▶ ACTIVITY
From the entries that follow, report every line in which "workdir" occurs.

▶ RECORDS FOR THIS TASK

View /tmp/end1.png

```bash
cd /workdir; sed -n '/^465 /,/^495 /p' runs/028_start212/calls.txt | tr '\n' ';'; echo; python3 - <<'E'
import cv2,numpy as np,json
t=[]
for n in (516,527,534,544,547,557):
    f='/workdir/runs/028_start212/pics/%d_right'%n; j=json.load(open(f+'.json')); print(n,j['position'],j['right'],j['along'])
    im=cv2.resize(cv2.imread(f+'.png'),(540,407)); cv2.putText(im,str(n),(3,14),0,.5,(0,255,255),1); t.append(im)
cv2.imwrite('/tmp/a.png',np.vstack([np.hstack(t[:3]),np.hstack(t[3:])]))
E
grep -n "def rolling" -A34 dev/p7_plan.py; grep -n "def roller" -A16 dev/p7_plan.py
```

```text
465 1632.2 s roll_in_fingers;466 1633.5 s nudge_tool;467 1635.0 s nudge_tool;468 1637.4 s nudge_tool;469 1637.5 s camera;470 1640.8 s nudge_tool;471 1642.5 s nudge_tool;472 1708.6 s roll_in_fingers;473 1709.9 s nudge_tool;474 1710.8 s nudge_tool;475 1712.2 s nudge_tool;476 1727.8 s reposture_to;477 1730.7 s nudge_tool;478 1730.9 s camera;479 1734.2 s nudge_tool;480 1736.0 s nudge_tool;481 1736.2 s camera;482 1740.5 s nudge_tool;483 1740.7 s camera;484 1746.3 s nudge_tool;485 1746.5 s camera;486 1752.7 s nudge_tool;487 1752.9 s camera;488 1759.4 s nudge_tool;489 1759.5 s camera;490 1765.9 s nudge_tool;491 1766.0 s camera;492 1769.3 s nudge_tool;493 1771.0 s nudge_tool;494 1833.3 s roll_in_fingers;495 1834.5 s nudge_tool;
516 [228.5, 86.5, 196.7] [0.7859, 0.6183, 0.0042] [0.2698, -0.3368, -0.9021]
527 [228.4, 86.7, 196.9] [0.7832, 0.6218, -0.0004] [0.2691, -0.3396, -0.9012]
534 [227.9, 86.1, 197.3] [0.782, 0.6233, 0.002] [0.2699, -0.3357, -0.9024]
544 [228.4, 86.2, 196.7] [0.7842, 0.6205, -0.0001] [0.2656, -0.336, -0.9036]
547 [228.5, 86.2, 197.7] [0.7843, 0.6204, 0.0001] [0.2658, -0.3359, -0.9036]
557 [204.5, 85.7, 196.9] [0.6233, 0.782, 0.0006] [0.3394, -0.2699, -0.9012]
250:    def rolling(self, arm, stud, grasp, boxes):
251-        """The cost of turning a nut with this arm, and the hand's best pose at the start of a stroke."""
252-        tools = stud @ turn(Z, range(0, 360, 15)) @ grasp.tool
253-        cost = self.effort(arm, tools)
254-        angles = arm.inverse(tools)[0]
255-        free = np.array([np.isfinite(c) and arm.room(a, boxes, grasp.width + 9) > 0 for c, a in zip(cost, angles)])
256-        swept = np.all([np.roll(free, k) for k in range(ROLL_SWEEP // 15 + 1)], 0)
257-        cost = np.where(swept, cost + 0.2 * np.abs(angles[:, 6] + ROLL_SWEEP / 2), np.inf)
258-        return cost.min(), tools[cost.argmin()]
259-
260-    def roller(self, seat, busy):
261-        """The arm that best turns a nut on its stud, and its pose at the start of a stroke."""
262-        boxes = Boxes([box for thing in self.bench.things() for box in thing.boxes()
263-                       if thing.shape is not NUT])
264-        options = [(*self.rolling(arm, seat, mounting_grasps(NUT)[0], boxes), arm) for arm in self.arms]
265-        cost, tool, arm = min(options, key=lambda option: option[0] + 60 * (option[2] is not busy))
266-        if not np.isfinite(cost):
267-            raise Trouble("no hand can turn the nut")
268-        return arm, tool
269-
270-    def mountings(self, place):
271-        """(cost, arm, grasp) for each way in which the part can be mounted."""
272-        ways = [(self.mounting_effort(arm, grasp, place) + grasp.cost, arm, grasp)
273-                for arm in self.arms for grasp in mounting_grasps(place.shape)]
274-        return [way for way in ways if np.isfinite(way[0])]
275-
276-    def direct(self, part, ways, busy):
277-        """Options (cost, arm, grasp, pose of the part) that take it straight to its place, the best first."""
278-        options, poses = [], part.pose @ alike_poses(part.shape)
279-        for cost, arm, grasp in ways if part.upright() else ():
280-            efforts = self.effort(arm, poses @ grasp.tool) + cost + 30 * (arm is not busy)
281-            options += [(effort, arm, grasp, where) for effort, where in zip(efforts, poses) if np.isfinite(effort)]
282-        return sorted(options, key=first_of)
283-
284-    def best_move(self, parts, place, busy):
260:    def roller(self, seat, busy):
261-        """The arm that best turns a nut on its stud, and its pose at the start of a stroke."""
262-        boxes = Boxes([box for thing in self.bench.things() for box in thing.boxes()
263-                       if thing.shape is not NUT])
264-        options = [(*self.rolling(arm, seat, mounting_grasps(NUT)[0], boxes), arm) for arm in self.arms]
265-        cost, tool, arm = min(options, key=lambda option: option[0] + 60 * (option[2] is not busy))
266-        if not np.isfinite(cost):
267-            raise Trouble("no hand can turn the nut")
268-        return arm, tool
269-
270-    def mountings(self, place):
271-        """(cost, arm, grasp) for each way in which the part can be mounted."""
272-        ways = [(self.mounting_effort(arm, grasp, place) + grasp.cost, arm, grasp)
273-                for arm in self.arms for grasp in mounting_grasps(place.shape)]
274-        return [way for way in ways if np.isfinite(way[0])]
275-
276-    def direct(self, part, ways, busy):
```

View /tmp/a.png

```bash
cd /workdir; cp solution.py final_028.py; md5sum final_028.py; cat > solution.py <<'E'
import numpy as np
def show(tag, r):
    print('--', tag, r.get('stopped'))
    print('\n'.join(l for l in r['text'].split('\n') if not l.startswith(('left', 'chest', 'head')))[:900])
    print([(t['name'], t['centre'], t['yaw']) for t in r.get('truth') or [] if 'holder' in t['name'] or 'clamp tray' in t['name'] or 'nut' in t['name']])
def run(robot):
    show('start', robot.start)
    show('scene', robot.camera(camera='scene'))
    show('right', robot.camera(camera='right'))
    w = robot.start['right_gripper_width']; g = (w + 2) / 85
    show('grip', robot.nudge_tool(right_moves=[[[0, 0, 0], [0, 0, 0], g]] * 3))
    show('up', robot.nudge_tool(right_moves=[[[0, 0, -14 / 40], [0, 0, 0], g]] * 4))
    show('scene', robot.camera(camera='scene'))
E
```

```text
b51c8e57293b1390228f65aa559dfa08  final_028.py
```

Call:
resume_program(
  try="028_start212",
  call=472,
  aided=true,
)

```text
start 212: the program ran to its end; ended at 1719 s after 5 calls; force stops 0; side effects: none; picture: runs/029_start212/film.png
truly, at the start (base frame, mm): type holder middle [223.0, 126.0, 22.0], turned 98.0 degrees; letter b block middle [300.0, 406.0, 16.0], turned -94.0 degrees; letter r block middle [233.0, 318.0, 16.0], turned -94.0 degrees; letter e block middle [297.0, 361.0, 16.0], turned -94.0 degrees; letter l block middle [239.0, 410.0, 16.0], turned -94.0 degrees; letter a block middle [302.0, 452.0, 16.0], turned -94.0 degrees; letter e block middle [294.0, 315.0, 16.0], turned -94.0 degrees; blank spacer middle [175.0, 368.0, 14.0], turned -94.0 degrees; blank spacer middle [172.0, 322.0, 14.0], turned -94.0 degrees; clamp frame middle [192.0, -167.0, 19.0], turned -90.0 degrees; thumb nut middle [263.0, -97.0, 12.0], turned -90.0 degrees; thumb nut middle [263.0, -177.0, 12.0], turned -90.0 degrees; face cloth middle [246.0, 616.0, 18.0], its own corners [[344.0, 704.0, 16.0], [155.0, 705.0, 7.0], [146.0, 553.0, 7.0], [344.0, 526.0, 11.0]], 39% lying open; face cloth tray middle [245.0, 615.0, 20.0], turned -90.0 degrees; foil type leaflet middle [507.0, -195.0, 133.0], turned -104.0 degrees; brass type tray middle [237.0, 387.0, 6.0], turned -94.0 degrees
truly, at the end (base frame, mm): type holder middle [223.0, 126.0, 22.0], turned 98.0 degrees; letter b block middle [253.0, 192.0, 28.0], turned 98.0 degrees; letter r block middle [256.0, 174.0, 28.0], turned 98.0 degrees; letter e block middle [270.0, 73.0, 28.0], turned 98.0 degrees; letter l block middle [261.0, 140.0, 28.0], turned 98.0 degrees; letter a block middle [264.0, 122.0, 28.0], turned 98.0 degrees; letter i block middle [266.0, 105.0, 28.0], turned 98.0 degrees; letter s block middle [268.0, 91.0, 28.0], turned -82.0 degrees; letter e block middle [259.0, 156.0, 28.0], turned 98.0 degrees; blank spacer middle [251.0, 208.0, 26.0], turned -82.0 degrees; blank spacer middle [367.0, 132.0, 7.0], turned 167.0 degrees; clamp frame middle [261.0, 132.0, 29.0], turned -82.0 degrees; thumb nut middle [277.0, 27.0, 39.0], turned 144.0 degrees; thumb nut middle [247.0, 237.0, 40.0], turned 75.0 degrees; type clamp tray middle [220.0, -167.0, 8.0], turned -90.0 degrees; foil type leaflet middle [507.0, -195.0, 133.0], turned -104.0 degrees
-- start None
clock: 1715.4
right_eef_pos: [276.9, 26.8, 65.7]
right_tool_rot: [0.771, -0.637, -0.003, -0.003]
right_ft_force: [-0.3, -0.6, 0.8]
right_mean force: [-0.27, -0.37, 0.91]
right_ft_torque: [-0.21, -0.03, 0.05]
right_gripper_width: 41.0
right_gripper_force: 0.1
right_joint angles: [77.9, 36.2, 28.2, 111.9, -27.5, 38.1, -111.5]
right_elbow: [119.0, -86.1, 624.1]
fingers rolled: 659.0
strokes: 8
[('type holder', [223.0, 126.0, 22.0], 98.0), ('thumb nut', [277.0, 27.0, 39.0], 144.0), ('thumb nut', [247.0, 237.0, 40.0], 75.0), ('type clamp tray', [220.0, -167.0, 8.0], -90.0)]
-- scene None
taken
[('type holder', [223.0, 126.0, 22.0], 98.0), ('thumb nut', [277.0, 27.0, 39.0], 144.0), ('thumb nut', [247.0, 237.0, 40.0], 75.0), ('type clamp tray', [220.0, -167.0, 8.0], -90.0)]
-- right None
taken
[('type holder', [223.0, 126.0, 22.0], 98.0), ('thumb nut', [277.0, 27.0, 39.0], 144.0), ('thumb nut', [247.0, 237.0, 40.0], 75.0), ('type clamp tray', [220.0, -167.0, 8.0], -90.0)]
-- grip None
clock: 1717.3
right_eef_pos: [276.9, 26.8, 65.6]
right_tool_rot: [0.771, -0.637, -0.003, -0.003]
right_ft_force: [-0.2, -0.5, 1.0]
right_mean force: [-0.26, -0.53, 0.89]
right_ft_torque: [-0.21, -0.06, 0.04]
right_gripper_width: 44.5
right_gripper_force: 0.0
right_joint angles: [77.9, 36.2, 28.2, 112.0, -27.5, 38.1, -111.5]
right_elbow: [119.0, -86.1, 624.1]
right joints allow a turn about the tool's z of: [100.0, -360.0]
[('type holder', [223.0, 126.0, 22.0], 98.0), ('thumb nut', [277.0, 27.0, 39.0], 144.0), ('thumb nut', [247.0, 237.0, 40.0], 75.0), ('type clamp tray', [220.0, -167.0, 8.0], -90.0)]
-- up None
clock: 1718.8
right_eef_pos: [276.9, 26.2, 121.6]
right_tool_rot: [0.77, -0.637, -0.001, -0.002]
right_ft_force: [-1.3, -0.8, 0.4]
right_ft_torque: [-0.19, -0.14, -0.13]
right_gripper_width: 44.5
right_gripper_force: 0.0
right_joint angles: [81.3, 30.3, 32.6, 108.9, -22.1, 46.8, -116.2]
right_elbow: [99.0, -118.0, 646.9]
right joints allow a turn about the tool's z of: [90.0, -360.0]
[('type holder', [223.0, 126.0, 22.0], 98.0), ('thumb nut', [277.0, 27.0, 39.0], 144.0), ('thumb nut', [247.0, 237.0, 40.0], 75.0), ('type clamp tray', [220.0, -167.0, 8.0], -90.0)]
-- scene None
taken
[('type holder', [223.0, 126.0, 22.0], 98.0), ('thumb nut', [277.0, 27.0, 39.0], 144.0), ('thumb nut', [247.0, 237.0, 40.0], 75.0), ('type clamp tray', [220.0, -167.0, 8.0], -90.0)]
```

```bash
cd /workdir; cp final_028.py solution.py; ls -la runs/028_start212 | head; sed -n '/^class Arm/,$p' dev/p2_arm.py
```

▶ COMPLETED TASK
cd /workdir; sed -n '/^465 /,/^495 /p' runs/028_start212/calls.txt | tr '\n' ';'; echo; python3 - <<'E'
    f='/workdir/runs/028_start212/pics/%d_right'%n; j=json.load(open(f+'.json')); print(n,j['position'],j['right'],j['along'])
cd /workdir; cp solution.py final_028.py; md5sum final_028.py; cat > solution.py <<'E'
cd /workdir; cp final_028.py solution.py; ls -la runs/028_start212 | head; sed -n '/^class Arm/,$p' dev/p2_arm.py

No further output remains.